Truly, A Miracle – suggest you read the Neu Four Gospels by St. Mary Harney, St. Mick McDowell, St. Charles McCreevy, and St Bertie Ahern: service at St Jude’s each sunday morning, and donations at the door still gratefully accepted; plenary indulgences for the generously afflicted in the back room and in a sealed brown envelope or direct to non-existant bank accounts in un-nameable places.

or is it ‘proceeds’ in this instance? (-; whichever, the ‘seeds’ were well and truly sown …. (-; ta for the copyediting function; if you could create such an app for this blog I’m sure it would be greatly depreciated.

The ERU, clearly economic research unit. But unit of what, the curious layperson might ask as it appears some crucial information is being obscured or at least being omitted.

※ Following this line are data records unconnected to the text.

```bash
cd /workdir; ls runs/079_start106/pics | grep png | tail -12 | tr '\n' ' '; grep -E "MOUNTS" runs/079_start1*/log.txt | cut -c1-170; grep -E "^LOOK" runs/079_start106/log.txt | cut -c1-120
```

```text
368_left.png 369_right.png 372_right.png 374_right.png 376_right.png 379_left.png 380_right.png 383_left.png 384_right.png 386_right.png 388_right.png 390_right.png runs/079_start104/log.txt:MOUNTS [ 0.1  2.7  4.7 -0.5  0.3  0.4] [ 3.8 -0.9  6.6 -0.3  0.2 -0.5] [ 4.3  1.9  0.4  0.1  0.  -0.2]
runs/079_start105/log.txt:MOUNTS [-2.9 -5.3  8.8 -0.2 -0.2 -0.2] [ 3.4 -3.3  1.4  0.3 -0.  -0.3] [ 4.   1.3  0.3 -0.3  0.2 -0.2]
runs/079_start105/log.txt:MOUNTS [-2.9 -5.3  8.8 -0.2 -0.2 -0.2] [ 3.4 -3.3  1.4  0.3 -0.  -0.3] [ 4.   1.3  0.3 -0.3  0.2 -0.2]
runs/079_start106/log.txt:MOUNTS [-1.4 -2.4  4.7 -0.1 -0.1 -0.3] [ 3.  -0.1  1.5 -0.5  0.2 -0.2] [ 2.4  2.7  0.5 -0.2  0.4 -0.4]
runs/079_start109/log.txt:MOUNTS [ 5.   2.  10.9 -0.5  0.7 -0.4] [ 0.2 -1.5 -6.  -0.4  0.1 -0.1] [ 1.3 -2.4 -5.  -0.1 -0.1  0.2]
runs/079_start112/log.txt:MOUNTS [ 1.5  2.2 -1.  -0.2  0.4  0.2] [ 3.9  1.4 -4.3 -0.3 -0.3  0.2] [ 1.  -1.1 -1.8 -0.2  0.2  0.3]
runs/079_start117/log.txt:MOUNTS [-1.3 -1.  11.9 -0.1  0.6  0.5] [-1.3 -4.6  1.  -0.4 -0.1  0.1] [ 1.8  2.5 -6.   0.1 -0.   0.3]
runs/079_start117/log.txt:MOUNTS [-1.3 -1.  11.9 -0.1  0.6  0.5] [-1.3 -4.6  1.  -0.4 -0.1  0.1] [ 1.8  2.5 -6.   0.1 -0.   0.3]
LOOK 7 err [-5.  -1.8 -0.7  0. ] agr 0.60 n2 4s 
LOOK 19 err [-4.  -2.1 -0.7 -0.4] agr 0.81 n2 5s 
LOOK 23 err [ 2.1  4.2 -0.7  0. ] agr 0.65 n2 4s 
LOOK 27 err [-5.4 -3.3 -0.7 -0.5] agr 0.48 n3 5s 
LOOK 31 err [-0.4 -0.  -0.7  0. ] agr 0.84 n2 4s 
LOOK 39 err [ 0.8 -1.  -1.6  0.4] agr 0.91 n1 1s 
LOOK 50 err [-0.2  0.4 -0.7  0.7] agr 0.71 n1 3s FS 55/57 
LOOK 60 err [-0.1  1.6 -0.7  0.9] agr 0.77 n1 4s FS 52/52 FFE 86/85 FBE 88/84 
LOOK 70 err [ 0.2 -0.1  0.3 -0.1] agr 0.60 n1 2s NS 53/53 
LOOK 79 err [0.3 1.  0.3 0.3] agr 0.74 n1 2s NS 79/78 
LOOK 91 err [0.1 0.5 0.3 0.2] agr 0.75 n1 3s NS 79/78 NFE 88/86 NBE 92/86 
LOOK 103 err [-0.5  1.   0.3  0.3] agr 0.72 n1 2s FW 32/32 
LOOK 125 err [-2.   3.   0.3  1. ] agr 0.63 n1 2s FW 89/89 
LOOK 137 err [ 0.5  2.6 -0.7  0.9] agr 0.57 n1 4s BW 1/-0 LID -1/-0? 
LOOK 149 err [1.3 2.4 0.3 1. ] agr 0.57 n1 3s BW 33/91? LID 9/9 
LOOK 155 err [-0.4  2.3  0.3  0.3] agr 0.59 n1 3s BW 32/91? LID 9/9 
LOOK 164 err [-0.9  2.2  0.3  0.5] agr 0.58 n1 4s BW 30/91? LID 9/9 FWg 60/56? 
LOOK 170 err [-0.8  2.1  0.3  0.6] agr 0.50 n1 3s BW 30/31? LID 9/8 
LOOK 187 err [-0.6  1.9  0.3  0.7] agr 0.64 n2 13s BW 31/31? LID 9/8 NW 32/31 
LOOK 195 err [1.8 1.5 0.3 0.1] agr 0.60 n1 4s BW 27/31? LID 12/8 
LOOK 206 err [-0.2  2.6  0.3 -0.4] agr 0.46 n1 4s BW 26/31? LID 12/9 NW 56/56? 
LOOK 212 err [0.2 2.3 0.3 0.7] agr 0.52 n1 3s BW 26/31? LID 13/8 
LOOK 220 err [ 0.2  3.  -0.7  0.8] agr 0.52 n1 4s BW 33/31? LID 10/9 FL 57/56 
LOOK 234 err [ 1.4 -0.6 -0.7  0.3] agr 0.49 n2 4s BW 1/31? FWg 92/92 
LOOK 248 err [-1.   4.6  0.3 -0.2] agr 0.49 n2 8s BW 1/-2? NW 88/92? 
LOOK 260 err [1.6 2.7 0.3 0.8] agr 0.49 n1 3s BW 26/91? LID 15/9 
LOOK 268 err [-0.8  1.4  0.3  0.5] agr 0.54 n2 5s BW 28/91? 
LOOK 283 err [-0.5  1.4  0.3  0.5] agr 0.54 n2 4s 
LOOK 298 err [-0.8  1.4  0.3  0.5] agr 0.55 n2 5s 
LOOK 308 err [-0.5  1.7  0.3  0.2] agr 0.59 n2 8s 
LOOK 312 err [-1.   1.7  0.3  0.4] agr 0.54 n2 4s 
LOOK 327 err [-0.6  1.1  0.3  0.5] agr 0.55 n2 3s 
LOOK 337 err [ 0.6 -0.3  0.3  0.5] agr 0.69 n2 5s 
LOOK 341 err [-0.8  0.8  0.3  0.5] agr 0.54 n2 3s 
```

It could be part of ESRI, OECD, IMF, Eurostat … something credible at least but why leave out a prestigious parent organisation? Why the INTO training center as a location? Suspicious?

I googled Rory O’Farrell and he crops up on TASC’s groupthink tank website and some European Trade Union Institute. Not much on an Irish ERU though, a surprisingly anonymous organisation for one that feels it can simply go by the name ERU.

Luckily whois told me the domain is owned by The Congress Economic Research Unit. A search for that and it’s a unit of ICTU.

I’ll be on tenterhooks until the conference to know whether a trade union economist thinks that collective bargaining is a good or bad thing.